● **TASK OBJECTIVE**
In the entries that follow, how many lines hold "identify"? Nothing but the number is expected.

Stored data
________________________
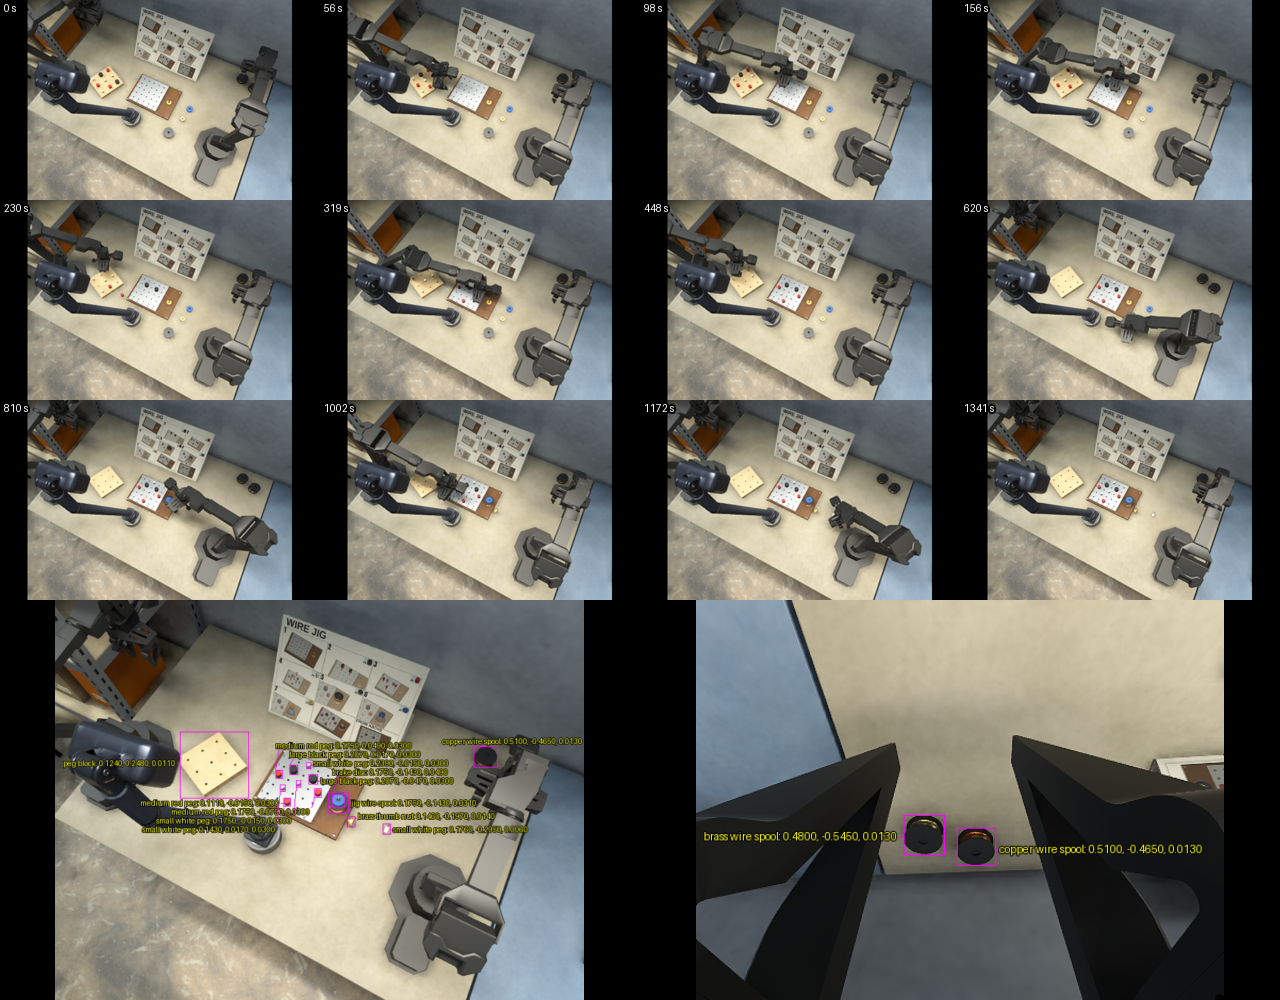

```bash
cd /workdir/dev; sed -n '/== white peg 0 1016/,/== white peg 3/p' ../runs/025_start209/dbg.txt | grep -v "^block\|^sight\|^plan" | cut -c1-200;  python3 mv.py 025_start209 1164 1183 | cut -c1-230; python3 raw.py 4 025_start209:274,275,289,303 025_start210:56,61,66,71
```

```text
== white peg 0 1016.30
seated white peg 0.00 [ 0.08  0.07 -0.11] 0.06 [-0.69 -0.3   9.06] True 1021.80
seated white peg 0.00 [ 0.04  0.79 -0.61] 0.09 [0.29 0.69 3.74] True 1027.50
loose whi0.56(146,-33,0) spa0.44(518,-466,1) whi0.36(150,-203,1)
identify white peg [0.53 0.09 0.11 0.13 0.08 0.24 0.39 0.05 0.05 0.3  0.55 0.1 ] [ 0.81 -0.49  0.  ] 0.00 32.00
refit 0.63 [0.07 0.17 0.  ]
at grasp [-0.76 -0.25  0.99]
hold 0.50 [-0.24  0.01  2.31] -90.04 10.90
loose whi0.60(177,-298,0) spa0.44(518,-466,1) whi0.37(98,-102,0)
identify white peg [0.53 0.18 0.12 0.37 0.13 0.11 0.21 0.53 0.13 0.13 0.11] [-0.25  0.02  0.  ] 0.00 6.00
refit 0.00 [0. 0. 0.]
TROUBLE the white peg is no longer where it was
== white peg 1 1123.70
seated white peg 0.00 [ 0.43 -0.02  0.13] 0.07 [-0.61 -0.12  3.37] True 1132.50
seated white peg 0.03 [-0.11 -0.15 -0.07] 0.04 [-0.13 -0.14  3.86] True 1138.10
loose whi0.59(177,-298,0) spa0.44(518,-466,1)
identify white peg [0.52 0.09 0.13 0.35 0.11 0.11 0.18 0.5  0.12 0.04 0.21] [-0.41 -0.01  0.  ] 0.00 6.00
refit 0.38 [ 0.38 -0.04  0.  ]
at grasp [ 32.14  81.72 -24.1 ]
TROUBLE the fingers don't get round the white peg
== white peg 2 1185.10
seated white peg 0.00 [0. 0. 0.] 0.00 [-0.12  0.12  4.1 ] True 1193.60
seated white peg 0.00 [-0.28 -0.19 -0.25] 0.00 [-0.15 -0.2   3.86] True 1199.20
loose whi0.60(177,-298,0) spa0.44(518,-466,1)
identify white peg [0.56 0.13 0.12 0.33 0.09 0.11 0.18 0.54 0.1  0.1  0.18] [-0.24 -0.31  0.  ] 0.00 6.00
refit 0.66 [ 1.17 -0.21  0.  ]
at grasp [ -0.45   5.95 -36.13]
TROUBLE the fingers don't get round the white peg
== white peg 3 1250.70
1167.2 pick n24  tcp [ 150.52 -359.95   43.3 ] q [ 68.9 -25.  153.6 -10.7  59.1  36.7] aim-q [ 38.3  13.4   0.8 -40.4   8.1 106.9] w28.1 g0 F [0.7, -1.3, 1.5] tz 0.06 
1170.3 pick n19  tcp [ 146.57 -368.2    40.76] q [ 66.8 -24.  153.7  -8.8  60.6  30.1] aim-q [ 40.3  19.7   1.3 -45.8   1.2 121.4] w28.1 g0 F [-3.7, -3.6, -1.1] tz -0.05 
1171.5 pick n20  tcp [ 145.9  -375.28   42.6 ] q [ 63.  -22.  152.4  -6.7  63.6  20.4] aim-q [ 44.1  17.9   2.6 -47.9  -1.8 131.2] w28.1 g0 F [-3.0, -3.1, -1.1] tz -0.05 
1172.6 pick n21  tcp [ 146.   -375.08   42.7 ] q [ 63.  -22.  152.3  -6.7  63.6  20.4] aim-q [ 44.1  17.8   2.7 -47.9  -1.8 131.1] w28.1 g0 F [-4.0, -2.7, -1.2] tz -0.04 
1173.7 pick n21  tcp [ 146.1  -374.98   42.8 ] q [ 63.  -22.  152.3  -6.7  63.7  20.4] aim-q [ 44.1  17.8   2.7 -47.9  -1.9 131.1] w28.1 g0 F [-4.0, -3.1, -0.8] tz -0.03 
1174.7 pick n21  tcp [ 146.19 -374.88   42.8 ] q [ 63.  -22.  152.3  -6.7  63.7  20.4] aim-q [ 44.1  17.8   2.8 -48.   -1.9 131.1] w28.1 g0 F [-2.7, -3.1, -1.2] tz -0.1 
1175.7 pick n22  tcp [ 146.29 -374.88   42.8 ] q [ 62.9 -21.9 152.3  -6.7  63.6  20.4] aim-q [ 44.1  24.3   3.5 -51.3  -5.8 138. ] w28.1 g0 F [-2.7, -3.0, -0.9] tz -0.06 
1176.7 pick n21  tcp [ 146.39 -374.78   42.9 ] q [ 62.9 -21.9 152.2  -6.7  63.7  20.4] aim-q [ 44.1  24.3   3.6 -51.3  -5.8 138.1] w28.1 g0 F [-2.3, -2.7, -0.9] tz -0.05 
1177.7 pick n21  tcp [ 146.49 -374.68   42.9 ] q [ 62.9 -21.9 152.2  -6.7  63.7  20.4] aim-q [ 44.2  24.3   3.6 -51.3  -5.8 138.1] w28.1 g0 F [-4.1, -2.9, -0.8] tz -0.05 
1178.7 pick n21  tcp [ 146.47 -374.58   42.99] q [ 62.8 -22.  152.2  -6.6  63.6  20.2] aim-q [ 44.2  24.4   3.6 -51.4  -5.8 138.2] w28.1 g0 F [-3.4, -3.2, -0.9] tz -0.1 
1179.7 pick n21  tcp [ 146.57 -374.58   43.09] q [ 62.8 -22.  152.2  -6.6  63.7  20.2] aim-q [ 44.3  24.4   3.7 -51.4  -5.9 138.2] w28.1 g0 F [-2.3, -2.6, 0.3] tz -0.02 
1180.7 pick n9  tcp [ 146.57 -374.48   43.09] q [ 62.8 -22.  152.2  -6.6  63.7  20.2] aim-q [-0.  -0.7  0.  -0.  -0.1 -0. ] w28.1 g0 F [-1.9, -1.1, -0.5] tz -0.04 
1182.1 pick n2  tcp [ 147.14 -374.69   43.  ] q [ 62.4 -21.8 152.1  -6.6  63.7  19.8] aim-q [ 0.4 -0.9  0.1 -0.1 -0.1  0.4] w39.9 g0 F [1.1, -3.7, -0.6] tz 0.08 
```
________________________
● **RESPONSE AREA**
4